AI sub-nodes like BrightData MCP Scraper, Auto-Correct Output Parser, and Structured Result Parser use credentials from their parent nodes. Add credentials to OpenAI Chat Assistant and OpenAI Model Selector, not the parser sub-nodes.

Step 4: Configure Stock Logic and Notifications

Route the parsed availability status and send alerts when the product is out of stock.

  1. In Stock Availability Check, set the condition to compare leftValue ={{ $json.output.availability }} with rightValue In Stock using the equals operator.
  2. Ensure the “true” output goes to No Action When In Stock.
  3. Configure Send Supplier Stock Alert for the “false” output. Set sendTo to [YOUR_EMAIL], message to The product is out of stock so I need 50 more products, and subject to =Product "{{ $json.output.product.title }}" is out of stock.
  4. Credential Required: Connect your gmailOAuth2 credentials in Send Supplier Stock Alert.

⚠️ Common Pitfall: If the parser output does not include output.availability, the Stock Availability Check condition will never match. Ensure the schema in Structured Result Parser matches the agent output.

Step 5: Test and Activate Your Workflow

Run a manual test to confirm the scrape, parse, and alert steps work as expected.

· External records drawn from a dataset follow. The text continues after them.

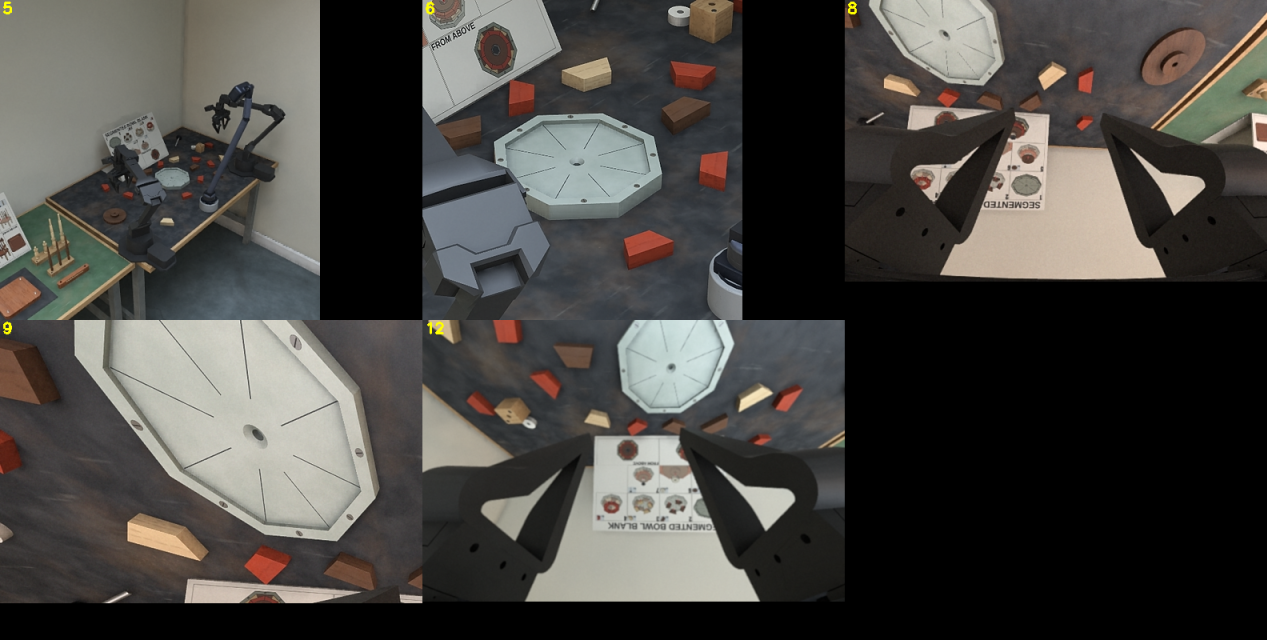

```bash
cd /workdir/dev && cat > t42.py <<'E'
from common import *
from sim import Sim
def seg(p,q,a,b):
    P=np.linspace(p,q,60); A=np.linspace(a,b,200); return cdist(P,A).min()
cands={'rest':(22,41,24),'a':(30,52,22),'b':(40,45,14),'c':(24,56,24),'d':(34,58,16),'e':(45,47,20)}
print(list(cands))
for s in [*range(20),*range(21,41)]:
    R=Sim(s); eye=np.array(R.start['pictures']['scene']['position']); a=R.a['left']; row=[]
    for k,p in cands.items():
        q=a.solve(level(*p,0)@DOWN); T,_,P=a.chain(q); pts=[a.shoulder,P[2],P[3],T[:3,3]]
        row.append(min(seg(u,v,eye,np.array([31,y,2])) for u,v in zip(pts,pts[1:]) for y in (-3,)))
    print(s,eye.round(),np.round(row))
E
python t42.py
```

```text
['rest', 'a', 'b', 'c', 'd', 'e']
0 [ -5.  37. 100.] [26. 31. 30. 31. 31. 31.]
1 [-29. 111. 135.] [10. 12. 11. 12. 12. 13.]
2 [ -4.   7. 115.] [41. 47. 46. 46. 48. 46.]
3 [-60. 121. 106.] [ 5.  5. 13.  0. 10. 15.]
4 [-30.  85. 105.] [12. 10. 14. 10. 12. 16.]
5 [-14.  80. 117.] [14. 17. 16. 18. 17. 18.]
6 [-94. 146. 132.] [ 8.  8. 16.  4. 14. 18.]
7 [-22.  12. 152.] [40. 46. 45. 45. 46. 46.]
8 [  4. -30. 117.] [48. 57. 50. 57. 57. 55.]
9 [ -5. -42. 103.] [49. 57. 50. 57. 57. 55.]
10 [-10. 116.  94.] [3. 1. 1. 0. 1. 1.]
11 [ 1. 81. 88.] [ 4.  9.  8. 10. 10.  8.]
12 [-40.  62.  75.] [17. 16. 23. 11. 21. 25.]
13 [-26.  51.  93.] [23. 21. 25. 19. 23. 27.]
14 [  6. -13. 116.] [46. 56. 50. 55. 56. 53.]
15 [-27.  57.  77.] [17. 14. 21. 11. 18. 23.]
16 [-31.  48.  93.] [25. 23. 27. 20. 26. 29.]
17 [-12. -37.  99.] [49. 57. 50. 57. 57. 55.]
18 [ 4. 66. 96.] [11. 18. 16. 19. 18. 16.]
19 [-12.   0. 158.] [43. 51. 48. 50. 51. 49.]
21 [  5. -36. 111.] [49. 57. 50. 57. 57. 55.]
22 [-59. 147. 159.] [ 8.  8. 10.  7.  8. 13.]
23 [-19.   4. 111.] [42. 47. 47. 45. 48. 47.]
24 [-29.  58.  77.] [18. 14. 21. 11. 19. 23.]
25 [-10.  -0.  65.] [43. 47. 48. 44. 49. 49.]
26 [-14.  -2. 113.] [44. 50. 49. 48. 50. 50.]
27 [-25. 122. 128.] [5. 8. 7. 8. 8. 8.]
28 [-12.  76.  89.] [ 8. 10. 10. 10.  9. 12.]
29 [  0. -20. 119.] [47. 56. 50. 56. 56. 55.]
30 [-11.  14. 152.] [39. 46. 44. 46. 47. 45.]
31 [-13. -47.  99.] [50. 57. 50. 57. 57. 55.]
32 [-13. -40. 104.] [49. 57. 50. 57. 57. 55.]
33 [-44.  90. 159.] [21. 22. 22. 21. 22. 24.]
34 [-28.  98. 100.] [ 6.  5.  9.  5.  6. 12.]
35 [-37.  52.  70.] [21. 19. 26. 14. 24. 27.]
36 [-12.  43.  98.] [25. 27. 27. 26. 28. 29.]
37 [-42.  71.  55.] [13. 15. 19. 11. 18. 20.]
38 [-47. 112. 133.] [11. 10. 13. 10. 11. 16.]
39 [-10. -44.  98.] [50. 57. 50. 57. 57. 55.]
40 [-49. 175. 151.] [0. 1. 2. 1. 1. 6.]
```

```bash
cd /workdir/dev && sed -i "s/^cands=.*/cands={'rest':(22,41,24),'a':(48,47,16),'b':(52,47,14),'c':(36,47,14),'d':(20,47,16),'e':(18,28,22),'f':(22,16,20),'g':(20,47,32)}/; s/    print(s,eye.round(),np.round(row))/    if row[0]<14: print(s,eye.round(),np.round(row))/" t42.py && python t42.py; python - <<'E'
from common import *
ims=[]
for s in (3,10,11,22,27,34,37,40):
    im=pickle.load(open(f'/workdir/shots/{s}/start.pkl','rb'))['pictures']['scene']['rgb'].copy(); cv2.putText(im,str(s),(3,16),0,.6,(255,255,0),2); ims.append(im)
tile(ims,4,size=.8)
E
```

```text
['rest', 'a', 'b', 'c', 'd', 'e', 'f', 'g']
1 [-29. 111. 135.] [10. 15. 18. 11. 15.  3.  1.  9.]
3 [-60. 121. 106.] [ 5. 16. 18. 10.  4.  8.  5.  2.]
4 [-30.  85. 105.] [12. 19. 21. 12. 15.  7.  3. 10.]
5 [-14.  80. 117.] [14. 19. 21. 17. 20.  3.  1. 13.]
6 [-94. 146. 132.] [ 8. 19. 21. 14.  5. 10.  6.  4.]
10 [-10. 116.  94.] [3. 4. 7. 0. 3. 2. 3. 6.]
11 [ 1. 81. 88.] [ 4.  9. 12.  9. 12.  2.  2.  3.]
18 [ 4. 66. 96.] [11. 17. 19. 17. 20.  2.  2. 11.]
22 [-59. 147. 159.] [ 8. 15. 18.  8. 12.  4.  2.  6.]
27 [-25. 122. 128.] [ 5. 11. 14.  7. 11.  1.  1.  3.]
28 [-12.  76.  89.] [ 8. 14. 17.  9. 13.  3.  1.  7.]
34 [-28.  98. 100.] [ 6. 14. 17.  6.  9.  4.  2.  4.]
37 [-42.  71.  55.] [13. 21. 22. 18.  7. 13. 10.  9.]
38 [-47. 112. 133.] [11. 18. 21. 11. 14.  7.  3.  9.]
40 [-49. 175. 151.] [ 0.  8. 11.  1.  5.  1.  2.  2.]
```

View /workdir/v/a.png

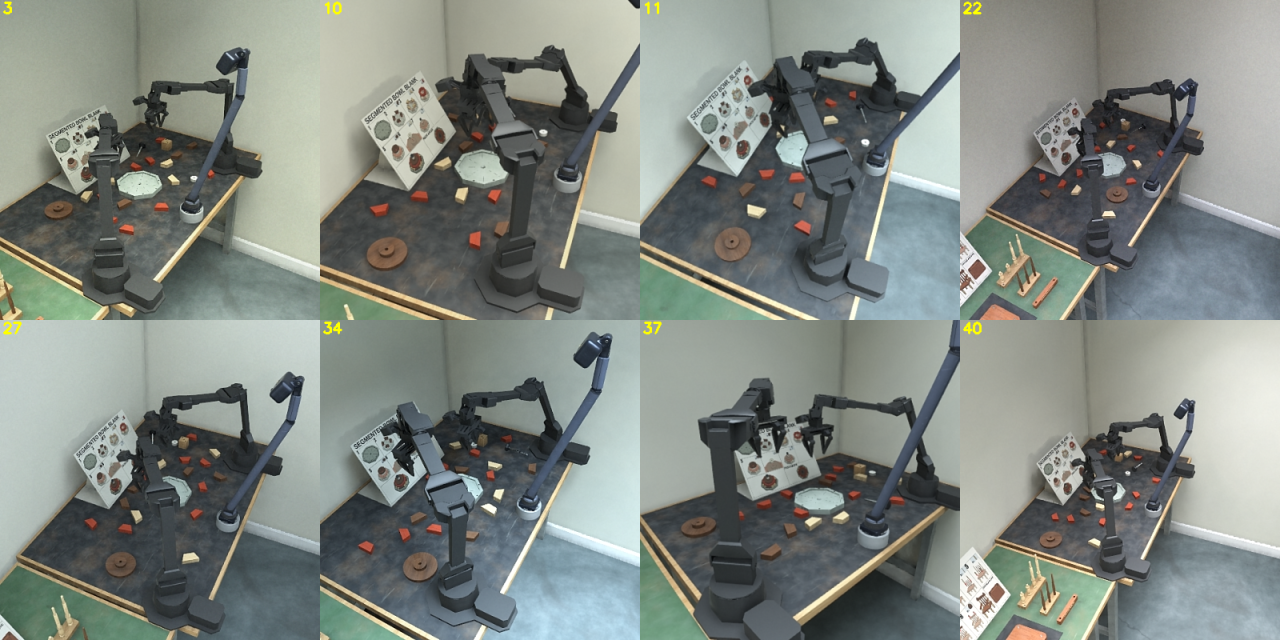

  1. Click Execute Workflow and confirm Scheduled Stock Check triggers Set Item LinkAgent Scrape Product InfoStock Availability Check.
  2. Verify the output from Agent Scrape Product Info includes output.availability and output.product.title.
  3. If the item is out of stock, confirm an email is sent by Send Supplier Stock Alert. If it is in stock, ensure it routes to No Action When In Stock.
  4. When everything checks out, toggle the workflow to Active to enable daily monitoring.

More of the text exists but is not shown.